Abrini’s fingerprints and DNA were found in two Brussels apartments, including the one from where three men — including the two bombers — took a taxi to the airport on March 22.

It was later found to have been used as a bomb factory.

Abrini is a childhood friend of Abdeslam, and is believed to have played a support role in the preparations for the Paris attacks.

Belgian authorities have told local media Abrini travelled to Syria in 2015.

Abdeslam was arrested in Brussels on March 18, four days before Islamic State suicide bombers struck in the city following a four-month manhunt.

He is being held in a high-security prison in the northern Belgian city of Bruges while awaiting his extradition to France.

“The federal prosecutor confirms that there have been several arrests in the course of the day in connection with the attacks on the airport and metro,” an earlier a statement said.

Faycal Cheffou

Investigators checking whether Abrini was ‘the man in the hat’. Image supplied by Capital Police.

Brussels attacks suspect detained

Another suspect held on Friday may be a man seen with Khalid Bakraoui at a Brussels metro station shortly before Bakraoui blew himself up on a train on the same line downtown.

Prosecutors named him as Osama K, saying he had used the false name Naim al-Hamed.

Prosecutors said he had also been caught on CCTV buying bags at a downtown mall that were later used in the Brussels bombings.

Osama K was identified by police near Ulm in Germany some weeks before the Paris attacks in a car rented by Salah Abdeslam, prosecutors said.

They did not confirm reports he was a Swede named Osama Krayem, a former fighter in Syria who may have returned to Europe along with other militants among refugees who reached the Greek island of Leros in September.

The Brussels attacks killed 32 people and wounded hundreds more.

Hunt continues for the ‘man in the hat’

Investigators have released new footage of “the man in the hat” in connection to the Brussels attacks.

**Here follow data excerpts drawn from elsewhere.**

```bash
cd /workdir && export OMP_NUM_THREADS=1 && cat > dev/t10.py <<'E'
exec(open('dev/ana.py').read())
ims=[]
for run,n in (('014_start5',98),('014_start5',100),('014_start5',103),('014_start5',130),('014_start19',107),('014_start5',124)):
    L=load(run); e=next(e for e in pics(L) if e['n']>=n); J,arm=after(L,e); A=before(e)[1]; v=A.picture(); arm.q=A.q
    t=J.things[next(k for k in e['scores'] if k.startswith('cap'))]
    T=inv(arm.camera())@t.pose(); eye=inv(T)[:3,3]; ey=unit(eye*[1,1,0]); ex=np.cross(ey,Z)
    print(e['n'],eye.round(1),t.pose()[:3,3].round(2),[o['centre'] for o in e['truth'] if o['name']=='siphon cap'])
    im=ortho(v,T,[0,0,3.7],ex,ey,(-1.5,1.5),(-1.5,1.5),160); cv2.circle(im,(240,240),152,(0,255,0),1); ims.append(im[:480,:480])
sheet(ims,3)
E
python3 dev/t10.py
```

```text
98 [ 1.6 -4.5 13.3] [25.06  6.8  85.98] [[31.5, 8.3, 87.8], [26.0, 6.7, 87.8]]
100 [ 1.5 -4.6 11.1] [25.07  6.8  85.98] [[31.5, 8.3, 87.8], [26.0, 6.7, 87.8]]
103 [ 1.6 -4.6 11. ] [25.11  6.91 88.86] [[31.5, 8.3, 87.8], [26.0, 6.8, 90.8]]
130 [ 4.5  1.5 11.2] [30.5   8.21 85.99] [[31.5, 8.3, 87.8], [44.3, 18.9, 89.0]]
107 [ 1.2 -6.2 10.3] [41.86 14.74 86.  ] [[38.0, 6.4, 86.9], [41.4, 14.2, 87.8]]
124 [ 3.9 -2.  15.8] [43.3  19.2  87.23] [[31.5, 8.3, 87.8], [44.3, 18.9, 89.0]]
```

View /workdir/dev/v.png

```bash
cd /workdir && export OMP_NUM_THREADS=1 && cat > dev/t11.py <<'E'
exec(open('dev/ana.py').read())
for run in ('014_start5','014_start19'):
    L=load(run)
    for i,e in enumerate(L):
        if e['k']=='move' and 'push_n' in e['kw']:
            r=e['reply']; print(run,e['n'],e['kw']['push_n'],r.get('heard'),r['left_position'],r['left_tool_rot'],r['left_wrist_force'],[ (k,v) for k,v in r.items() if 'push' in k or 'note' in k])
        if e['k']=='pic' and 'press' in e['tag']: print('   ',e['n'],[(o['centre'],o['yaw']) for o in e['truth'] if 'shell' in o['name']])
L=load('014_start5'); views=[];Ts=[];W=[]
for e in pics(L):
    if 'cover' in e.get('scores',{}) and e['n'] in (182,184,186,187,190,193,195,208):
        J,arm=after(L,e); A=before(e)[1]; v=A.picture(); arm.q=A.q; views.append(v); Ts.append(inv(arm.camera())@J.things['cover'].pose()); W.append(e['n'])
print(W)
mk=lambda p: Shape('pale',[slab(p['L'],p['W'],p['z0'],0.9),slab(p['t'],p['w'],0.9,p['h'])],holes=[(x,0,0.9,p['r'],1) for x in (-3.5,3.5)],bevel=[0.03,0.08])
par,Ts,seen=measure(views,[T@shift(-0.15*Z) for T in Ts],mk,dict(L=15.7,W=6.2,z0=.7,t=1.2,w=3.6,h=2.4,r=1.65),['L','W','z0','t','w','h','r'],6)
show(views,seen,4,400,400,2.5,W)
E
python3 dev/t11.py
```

The suspect left the Brussels airport shortly after the twin suicide bombings and was tracked on CCTV for several miles into the city centre.

Prosecutors said they were checking whether Abrini was the man in the hat.

Investigators have released new footage, urging people to look for the man’s discarded coat.

He had been difficult to identify from the footage, which showed him pushing a laden luggage trolley alongside the two men who blew themselves up with similar bags.

A third bomb was later found abandoned at the airport.